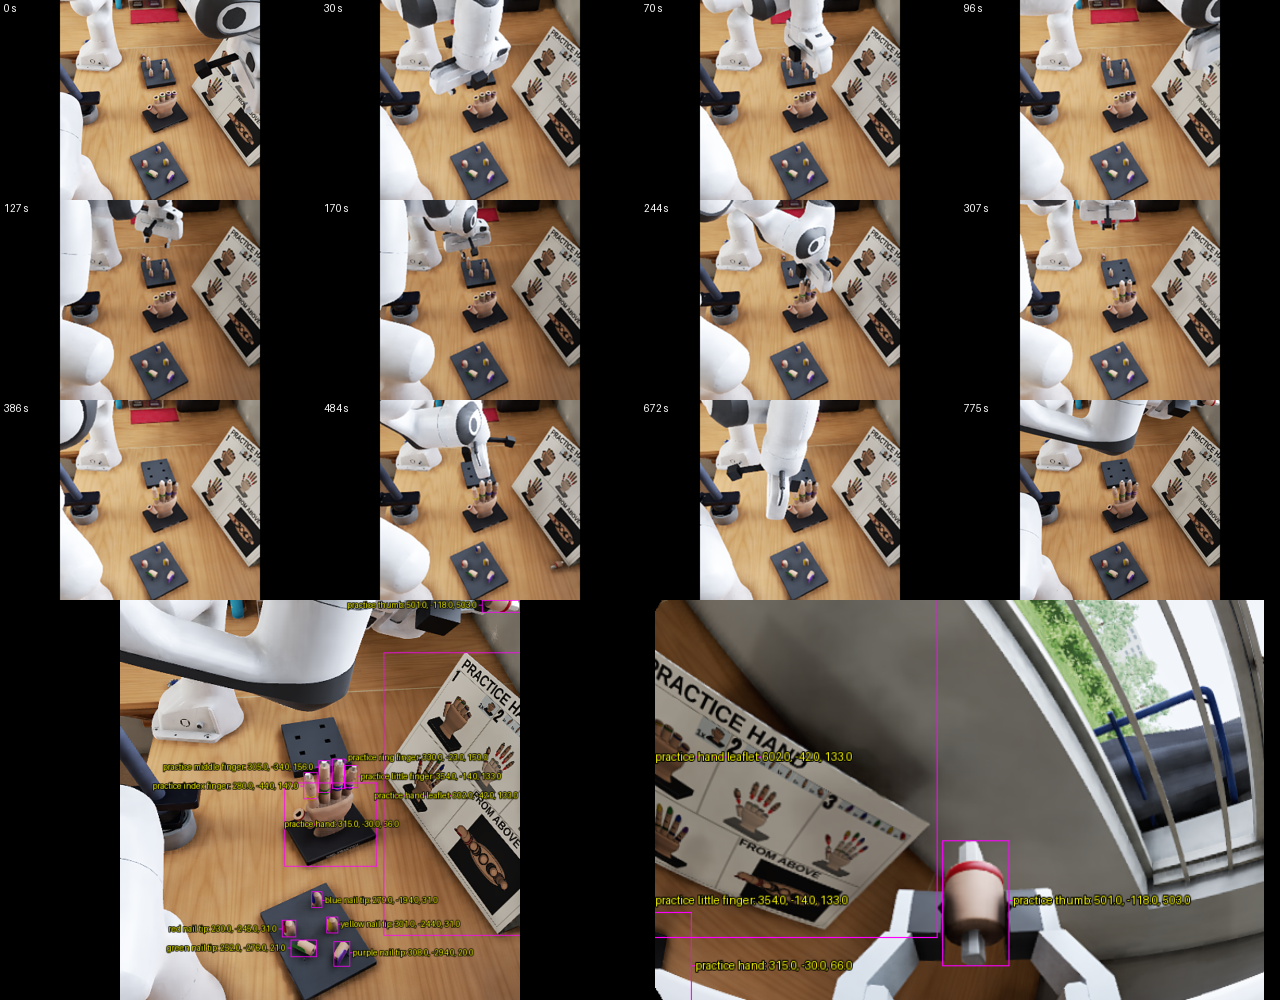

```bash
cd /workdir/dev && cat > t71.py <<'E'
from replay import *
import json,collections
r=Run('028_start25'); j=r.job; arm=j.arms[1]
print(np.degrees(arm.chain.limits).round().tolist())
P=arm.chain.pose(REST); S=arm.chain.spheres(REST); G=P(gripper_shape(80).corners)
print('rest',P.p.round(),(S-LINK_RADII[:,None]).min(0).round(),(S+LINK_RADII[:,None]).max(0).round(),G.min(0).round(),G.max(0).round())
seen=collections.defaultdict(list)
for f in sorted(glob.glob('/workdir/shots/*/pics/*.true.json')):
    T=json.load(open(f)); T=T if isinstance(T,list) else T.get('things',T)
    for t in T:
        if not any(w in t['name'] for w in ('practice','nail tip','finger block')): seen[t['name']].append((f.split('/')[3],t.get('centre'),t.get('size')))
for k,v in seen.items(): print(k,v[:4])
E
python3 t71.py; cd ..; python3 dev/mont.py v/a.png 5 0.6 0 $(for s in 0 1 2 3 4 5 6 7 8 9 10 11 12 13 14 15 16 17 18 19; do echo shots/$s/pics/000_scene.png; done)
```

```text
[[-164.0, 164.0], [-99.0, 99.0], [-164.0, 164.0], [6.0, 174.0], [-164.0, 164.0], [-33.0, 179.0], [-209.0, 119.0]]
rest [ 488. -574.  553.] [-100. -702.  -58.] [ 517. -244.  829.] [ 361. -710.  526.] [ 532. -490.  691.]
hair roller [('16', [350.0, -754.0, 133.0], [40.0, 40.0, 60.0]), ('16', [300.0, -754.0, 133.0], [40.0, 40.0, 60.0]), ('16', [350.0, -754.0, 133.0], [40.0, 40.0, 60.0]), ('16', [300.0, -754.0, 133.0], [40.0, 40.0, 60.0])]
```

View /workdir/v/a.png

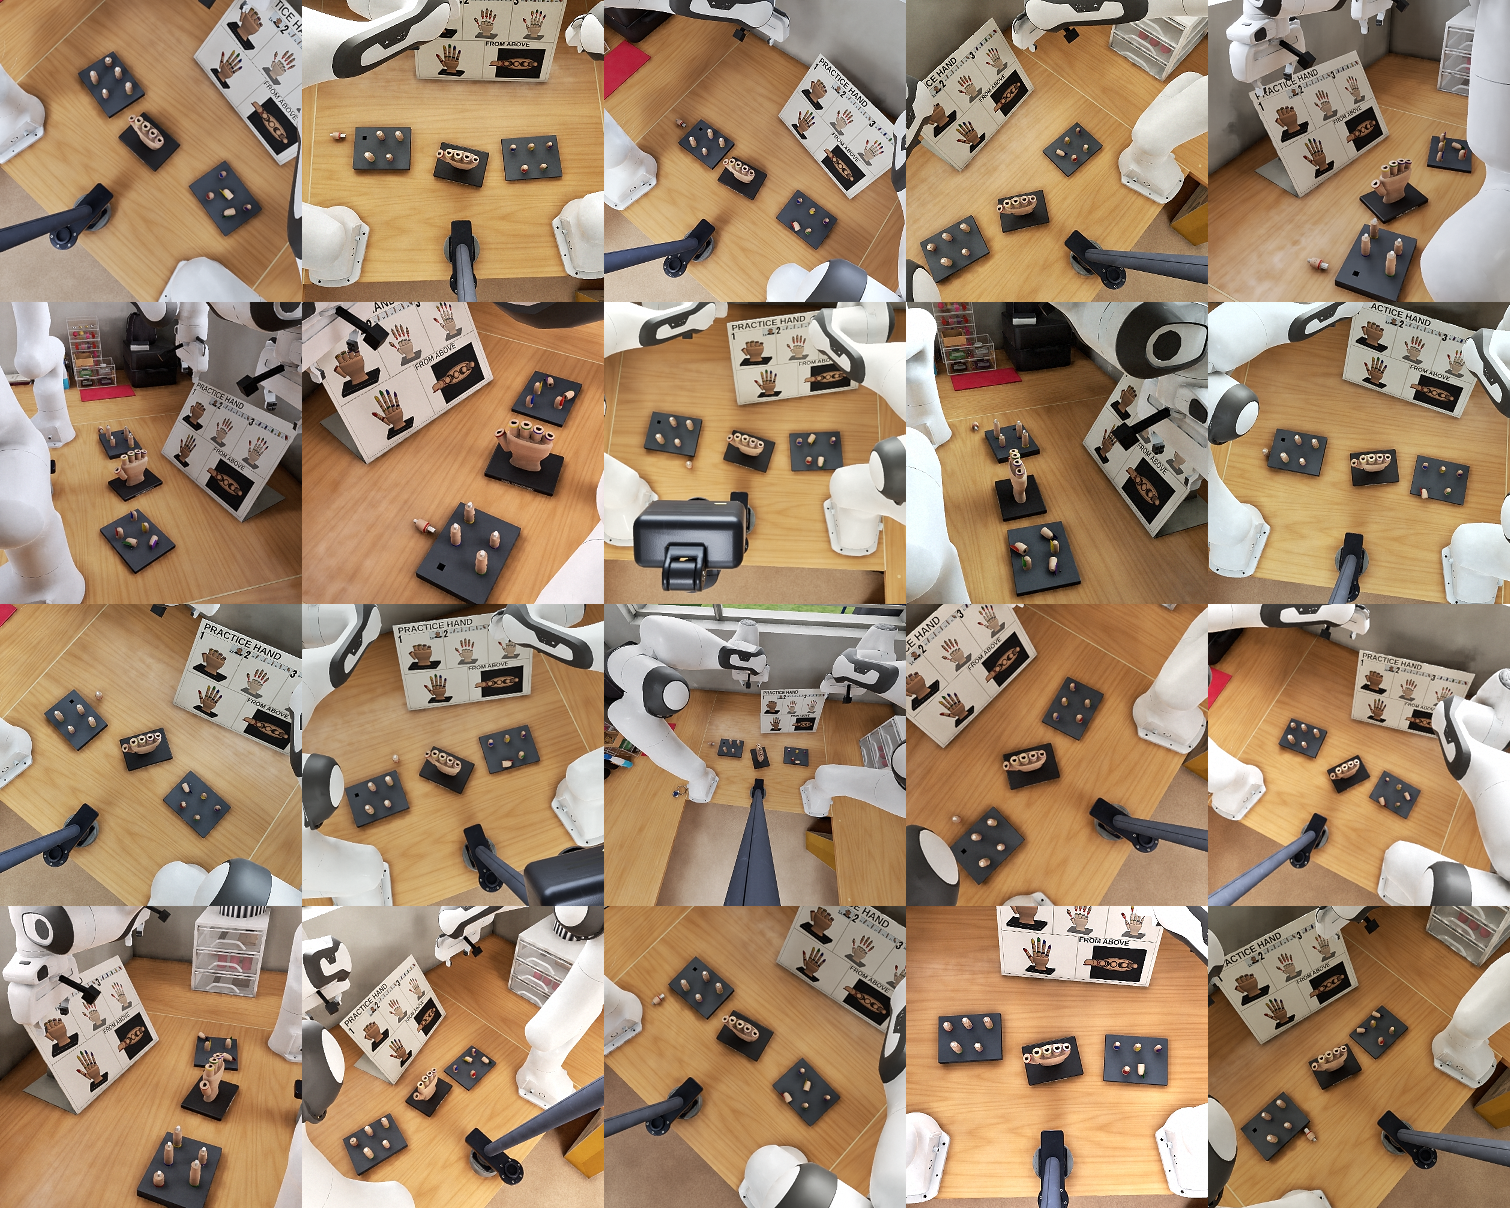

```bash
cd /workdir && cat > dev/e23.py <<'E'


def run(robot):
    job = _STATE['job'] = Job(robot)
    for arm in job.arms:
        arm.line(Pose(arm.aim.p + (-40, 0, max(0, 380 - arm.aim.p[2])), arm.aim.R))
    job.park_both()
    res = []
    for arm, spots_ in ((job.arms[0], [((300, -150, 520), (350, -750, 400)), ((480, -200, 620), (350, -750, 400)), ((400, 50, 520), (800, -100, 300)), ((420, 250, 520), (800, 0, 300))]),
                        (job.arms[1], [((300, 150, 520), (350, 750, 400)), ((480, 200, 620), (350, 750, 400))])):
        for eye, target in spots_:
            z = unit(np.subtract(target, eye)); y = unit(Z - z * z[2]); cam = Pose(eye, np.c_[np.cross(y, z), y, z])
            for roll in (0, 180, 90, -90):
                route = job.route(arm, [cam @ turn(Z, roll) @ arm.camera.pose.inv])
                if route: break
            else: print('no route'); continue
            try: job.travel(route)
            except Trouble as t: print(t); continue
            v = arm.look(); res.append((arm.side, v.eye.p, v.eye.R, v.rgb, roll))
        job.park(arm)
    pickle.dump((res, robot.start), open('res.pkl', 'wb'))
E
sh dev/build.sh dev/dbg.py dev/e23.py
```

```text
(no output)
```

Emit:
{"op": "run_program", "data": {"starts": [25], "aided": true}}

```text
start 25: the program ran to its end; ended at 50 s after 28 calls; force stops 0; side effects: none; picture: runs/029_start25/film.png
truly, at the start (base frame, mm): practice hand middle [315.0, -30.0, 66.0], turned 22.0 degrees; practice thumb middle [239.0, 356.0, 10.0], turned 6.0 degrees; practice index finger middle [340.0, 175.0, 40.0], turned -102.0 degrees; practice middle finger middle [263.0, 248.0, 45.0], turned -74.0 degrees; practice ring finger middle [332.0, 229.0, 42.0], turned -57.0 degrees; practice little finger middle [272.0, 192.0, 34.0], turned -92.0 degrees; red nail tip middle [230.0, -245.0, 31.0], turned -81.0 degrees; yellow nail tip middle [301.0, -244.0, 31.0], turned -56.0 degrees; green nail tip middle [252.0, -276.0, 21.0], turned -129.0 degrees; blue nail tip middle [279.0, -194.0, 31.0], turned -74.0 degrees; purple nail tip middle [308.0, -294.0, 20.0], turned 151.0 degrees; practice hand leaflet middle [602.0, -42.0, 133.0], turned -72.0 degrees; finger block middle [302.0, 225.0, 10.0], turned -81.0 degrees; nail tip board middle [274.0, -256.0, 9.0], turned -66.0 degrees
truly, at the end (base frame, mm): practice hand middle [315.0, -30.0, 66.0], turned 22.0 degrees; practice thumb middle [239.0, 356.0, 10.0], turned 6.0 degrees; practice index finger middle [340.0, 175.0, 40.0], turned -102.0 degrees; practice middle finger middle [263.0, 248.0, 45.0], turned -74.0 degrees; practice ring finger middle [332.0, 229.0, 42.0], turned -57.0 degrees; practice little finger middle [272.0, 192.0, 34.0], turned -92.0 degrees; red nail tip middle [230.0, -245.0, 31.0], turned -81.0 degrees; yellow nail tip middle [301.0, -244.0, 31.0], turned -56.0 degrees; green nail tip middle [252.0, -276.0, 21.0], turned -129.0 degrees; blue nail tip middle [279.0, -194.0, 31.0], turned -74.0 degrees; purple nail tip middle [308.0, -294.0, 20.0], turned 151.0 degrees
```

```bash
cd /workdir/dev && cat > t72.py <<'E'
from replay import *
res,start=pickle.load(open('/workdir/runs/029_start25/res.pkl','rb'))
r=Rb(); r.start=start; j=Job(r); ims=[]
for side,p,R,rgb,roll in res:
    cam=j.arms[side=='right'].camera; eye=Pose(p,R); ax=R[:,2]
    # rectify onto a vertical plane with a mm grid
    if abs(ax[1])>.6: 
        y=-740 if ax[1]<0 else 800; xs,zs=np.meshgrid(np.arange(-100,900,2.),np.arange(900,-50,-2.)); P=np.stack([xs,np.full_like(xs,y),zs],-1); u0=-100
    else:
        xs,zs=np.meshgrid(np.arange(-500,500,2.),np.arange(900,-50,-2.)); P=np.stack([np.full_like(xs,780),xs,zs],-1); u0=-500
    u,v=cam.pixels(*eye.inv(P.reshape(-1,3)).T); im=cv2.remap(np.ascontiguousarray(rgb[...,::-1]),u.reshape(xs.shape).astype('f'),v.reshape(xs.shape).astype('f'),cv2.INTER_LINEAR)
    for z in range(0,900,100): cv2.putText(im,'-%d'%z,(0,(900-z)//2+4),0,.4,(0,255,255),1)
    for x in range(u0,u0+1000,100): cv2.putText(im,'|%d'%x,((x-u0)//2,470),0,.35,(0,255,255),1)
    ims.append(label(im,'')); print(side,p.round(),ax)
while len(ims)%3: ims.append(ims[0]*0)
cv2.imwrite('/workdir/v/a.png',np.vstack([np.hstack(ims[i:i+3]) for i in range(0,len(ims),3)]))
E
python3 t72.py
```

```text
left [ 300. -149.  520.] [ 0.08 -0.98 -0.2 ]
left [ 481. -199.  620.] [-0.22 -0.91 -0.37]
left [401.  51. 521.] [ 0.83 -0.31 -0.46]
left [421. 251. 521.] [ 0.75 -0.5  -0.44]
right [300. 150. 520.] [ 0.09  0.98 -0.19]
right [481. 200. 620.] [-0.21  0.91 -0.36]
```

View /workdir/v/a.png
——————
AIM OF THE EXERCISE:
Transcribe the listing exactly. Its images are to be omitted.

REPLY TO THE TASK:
```bash
cd /workdir/dev && cat > t71.py <<'E'
from replay import *
import json,collections
r=Run('028_start25'); j=r.job; arm=j.arms[1]
print(np.degrees(arm.chain.limits).round().tolist())
P=arm.chain.pose(REST); S=arm.chain.spheres(REST); G=P(gripper_shape(80).corners)
print('rest',P.p.round(),(S-LINK_RADII[:,None]).min(0).round(),(S+LINK_RADII[:,None]).max(0).round(),G.min(0).round(),G.max(0).round())
seen=collections.defaultdict(list)
for f in sorted(glob.glob('/workdir/shots/*/pics/*.true.json')):
    T=json.load(open(f)); T=T if isinstance(T,list) else T.get('things',T)
    for t in T:
        if not any(w in t['name'] for w in ('practice','nail tip','finger block')): seen[t['name']].append((f.split('/')[3],t.get('centre'),t.get('size')))
for k,v in seen.items(): print(k,v[:4])
E
python3 t71.py; cd ..; python3 dev/mont.py v/a.png 5 0.6 0 $(for s in 0 1 2 3 4 5 6 7 8 9 10 11 12 13 14 15 16 17 18 19; do echo shots/$s/pics/000_scene.png; done)
```

```text
[[-164.0, 164.0], [-99.0, 99.0], [-164.0, 164.0], [6.0, 174.0], [-164.0, 164.0], [-33.0, 179.0], [-209.0, 119.0]]
rest [ 488. -574.  553.] [-100. -702.  -58.] [ 517. -244.  829.] [ 361. -710.  526.] [ 532. -490.  691.]
hair roller [('16', [350.0, -754.0, 133.0], [40.0, 40.0, 60.0]), ('16', [300.0, -754.0, 133.0], [40.0, 40.0, 60.0]), ('16', [350.0, -754.0, 133.0], [40.0, 40.0, 60.0]), ('16', [300.0, -754.0, 133.0], [40.0, 40.0, 60.0])]
```

View /workdir/v/a.png


```bash
cd /workdir && cat > dev/e23.py <<'E'


def run(robot):
    job = _STATE['job'] = Job(robot)
    for arm in job.arms:
        arm.line(Pose(arm.aim.p + (-40, 0, max(0, 380 - arm.aim.p[2])), arm.aim.R))
    job.park_both()
    res = []
    for arm, spots_ in ((job.arms[0], [((300, -150, 520), (350, -750, 400)), ((480, -200, 620), (350, -750, 400)), ((400, 50, 520), (800, -100, 300)), ((420, 250, 520), (800, 0, 300))]),
                        (job.arms[1], [((300, 150, 520), (350, 750, 400)), ((480, 200, 620), (350, 750, 400))])):
        for eye, target in spots_:
            z = unit(np.subtract(target, eye)); y = unit(Z - z * z[2]); cam = Pose(eye, np.c_[np.cross(y, z), y, z])
            for roll in (0, 180, 90, -90):
                route = job.route(arm, [cam @ turn(Z, roll) @ arm.camera.pose.inv])
                if route: break
            else: print('no route'); continue
            try: job.travel(route)
            except Trouble as t: print(t); continue
            v = arm.look(); res.append((arm.side, v.eye.p, v.eye.R, v.rgb, roll))
        job.park(arm)
    pickle.dump((res, robot.start), open('res.pkl', 'wb'))
E
sh dev/build.sh dev/dbg.py dev/e23.py
```

```text
(no output)
```

Emit:
{"op": "run_program", "data": {"starts": [25], "aided": true}}

```text
start 25: the program ran to its end; ended at 50 s after 28 calls; force stops 0; side effects: none; picture: runs/029_start25/film.png
truly, at the start (base frame, mm): practice hand middle [315.0, -30.0, 66.0], turned 22.0 degrees; practice thumb middle [239.0, 356.0, 10.0], turned 6.0 degrees; practice index finger middle [340.0, 175.0, 40.0], turned -102.0 degrees; practice middle finger middle [263.0, 248.0, 45.0], turned -74.0 degrees; practice ring finger middle [332.0, 229.0, 42.0], turned -57.0 degrees; practice little finger middle [272.0, 192.0, 34.0], turned -92.0 degrees; red nail tip middle [230.0, -245.0, 31.0], turned -81.0 degrees; yellow nail tip middle [301.0, -244.0, 31.0], turned -56.0 degrees; green nail tip middle [252.0, -276.0, 21.0], turned -129.0 degrees; blue nail tip middle [279.0, -194.0, 31.0], turned -74.0 degrees; purple nail tip middle [308.0, -294.0, 20.0], turned 151.0 degrees; practice hand leaflet middle [602.0, -42.0, 133.0], turned -72.0 degrees; finger block middle [302.0, 225.0, 10.0], turned -81.0 degrees; nail tip board middle [274.0, -256.0, 9.0], turned -66.0 degrees
truly, at the end (base frame, mm): practice hand middle [315.0, -30.0, 66.0], turned 22.0 degrees; practice thumb middle [239.0, 356.0, 10.0], turned 6.0 degrees; practice index finger middle [340.0, 175.0, 40.0], turned -102.0 degrees; practice middle finger middle [263.0, 248.0, 45.0], turned -74.0 degrees; practice ring finger middle [332.0, 229.0, 42.0], turned -57.0 degrees; practice little finger middle [272.0, 192.0, 34.0], turned -92.0 degrees; red nail tip middle [230.0, -245.0, 31.0], turned -81.0 degrees; yellow nail tip middle [301.0, -244.0, 31.0], turned -56.0 degrees; green nail tip middle [252.0, -276.0, 21.0], turned -129.0 degrees; blue nail tip middle [279.0, -194.0, 31.0], turned -74.0 degrees; purple nail tip middle [308.0, -294.0, 20.0], turned 151.0 degrees
```

```bash
cd /workdir/dev && cat > t72.py <<'E'
from replay import *
res,start=pickle.load(open('/workdir/runs/029_start25/res.pkl','rb'))
r=Rb(); r.start=start; j=Job(r); ims=[]
for side,p,R,rgb,roll in res:
    cam=j.arms[side=='right'].camera; eye=Pose(p,R); ax=R[:,2]
    # rectify onto a vertical plane with a mm grid
    if abs(ax[1])>.6: 
        y=-740 if ax[1]<0 else 800; xs,zs=np.meshgrid(np.arange(-100,900,2.),np.arange(900,-50,-2.)); P=np.stack([xs,np.full_like(xs,y),zs],-1); u0=-100
    else:
        xs,zs=np.meshgrid(np.arange(-500,500,2.),np.arange(900,-50,-2.)); P=np.stack([np.full_like(xs,780),xs,zs],-1); u0=-500
    u,v=cam.pixels(*eye.inv(P.reshape(-1,3)).T); im=cv2.remap(np.ascontiguousarray(rgb[...,::-1]),u.reshape(xs.shape).astype('f'),v.reshape(xs.shape).astype('f'),cv2.INTER_LINEAR)
    for z in range(0,900,100): cv2.putText(im,'-%d'%z,(0,(900-z)//2+4),0,.4,(0,255,255),1)
    for x in range(u0,u0+1000,100): cv2.putText(im,'|%d'%x,((x-u0)//2,470),0,.35,(0,255,255),1)
    ims.append(label(im,'')); print(side,p.round(),ax)
while len(ims)%3: ims.append(ims[0]*0)
cv2.imwrite('/workdir/v/a.png',np.vstack([np.hstack(ims[i:i+3]) for i in range(0,len(ims),3)]))
E
python3 t72.py
```

```text
left [ 300. -149.  520.] [ 0.08 -0.98 -0.2 ]
left [ 481. -199.  620.] [-0.22 -0.91 -0.37]
left [401.  51. 521.] [ 0.83 -0.31 -0.46]
left [421. 251. 521.] [ 0.75 -0.5  -0.44]
right [300. 150. 520.] [ 0.09  0.98 -0.19]
right [481. 200. 620.] [-0.21  0.91 -0.36]
```

View /workdir/v/a.png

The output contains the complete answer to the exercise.